Mathematical induction is a method of mathematical proof typically used to establish that a given statement is true of all natural numbers (positive integers). It is done by proving that the first statement in the infinite sequence of statements is true, and then proving that if any one statement in the infinite sequence of statements is true, then so is the next one.

The method can be extended to prove statements about more general well-founded structures, such as trees; this generalization, known as structural induction, is used in mathematical logic and computer science. Mathematical induction in this extended sense is closely related to recursion.

Mathematical induction should not be misconstrued as a form of inductive reasoning, which is considered non-rigorous in mathematics (see Problem of induction for more information). In fact, mathematical induction is a form of rigorous deductive reasoning.[1]

History

In 370 BC, Plato’s Parmenides may have contained an early example of an implicit inductive proof.[2] The earliest implicit traces of mathematical induction can be found in Euclid’s [3] proof that the number of primes is infinite and in Bhaskara’s “cyclic method”.[4] An opposite iterated technique, counting down rather than up, is found in the Sorites paradox, where one argued that if 1,000,000 grains of sand formed a heap, and removing one grain from a heap left it a heap, then a single grain of sand (or even no grains) forms a heap.

An implicit proof by mathematical induction for arithmetic sequences was introduced in the al-Fakhri written by al-Karaji around 1000 AD, who used it to prove the binomial theorem and properties of Pascal’s triangle.

None of these ancient mathematicians, however, explicitly stated the inductive hypothesis.
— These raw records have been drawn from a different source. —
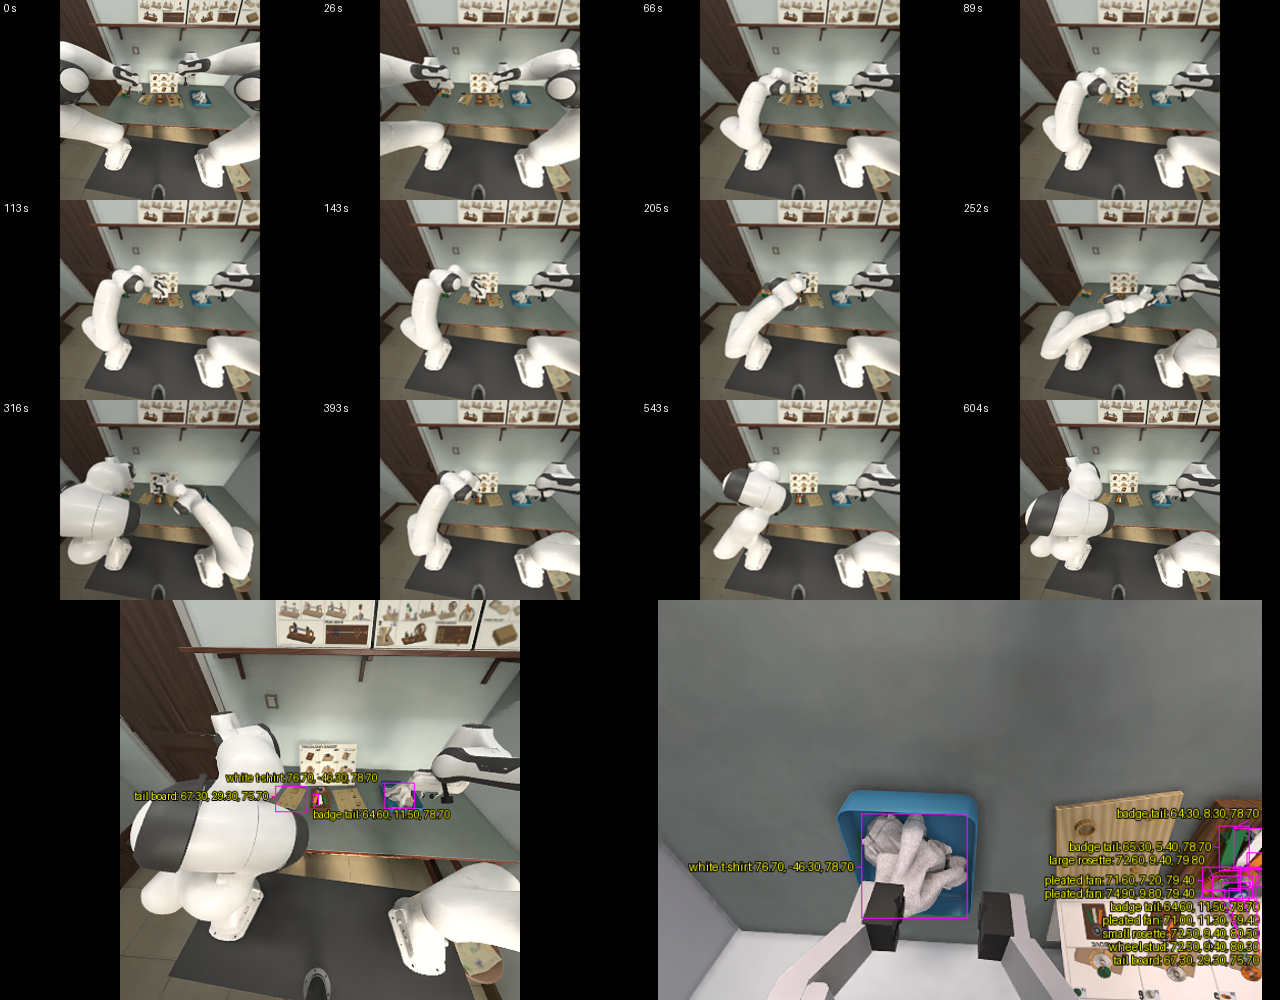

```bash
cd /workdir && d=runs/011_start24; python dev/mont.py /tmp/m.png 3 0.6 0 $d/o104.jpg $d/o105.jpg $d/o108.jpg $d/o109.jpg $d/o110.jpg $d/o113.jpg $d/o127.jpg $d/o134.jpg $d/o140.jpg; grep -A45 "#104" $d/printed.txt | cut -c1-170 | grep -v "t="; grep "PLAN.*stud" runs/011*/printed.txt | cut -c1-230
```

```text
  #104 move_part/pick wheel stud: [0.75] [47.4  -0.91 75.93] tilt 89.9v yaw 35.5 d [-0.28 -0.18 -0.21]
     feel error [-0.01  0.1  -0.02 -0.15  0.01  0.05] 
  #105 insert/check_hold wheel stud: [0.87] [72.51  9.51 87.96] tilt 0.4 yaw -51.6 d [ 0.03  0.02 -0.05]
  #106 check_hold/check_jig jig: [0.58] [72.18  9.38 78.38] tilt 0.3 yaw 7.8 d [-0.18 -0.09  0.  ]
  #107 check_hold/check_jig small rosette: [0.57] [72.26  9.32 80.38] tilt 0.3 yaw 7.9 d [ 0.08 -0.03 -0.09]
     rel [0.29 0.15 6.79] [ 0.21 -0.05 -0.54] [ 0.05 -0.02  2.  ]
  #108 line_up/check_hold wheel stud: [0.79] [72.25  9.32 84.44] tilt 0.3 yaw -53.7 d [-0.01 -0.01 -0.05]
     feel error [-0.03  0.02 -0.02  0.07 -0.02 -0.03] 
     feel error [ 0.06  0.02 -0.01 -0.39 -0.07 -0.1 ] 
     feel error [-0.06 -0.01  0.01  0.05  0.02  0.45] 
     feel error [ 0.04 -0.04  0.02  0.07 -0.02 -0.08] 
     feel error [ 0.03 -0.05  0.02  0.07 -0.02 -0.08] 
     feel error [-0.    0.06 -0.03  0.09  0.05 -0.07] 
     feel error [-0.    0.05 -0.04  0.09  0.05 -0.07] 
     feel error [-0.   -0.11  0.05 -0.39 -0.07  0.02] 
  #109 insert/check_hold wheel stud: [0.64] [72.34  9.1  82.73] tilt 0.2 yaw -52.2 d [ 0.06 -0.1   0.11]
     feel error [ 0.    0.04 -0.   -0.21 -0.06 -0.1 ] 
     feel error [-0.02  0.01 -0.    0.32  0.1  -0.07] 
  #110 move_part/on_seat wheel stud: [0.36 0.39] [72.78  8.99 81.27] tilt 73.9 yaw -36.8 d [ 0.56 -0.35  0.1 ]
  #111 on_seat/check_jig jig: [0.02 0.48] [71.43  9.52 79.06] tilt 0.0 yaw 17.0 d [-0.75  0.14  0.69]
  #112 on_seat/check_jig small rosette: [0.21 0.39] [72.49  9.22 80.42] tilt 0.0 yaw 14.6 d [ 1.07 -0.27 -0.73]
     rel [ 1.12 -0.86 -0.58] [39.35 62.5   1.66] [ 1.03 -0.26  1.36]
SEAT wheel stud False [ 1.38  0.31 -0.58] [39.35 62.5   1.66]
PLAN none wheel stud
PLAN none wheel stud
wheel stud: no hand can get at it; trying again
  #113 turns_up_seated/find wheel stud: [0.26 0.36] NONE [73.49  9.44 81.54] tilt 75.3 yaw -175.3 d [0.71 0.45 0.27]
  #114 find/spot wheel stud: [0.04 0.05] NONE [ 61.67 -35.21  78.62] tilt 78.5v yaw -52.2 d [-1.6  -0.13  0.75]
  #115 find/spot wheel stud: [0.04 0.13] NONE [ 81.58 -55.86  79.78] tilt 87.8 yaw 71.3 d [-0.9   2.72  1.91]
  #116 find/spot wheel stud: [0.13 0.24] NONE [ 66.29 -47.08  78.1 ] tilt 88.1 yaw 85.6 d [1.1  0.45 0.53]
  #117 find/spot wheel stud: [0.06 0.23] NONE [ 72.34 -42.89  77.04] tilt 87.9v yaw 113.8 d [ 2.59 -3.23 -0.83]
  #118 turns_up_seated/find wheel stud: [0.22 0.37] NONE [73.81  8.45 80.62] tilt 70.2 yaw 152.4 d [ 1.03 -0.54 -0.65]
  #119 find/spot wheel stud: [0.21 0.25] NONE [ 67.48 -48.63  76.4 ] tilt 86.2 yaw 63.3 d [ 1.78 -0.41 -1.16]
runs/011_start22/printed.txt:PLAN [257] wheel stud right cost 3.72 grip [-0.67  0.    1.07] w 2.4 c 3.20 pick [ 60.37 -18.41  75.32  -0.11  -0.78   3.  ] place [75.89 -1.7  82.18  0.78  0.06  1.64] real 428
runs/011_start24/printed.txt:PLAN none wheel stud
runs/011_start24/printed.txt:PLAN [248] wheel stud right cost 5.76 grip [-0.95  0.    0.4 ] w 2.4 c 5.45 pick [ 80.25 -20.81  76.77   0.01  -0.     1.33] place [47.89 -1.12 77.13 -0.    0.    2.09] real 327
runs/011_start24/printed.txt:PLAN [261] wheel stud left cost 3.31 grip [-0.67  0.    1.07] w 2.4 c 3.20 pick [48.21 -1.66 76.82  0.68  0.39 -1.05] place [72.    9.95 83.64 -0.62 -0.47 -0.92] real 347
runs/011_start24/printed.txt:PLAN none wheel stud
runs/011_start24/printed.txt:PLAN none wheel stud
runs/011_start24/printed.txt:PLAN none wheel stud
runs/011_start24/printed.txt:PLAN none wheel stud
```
Another similar case (contrary to what Vacca has written, as Freudenthal carefully showed) was that of Francesco Maurolico in his Arithmeticorum libri duo (1575), who used the technique to prove that the sum of the first n odd integers is n2. The first explicit formulation of the principle of induction was given by Pascal in his Traité du triangle arithmétique (1665). Another Frenchman, Fermat, made ample use of a related principle, indirect proof by infinite descent. The inductive hypothesis was also employed by the Swiss Jakob Bernoulli, and from then on it became more or less well known. The modern rigorous and systematic treatment of the principle came only in the 19th century, with George Boole,[5] Charles Sanders Peirce,[6] Giuseppe Peano, and Richard Dedekind.[4]

Description

The simplest and most common form of mathematical induction proves that a statement involving a natural number n holds for all values of n. The proof consists of two steps:

The basis (base case): showing that the statement holds when n is equal to the lowest value that n is given in the question. Usually, n = 0 or n = 1.
The inductive step: showing that if the statement holds for some n, then the statement also holds when n + 1 is substituted for n.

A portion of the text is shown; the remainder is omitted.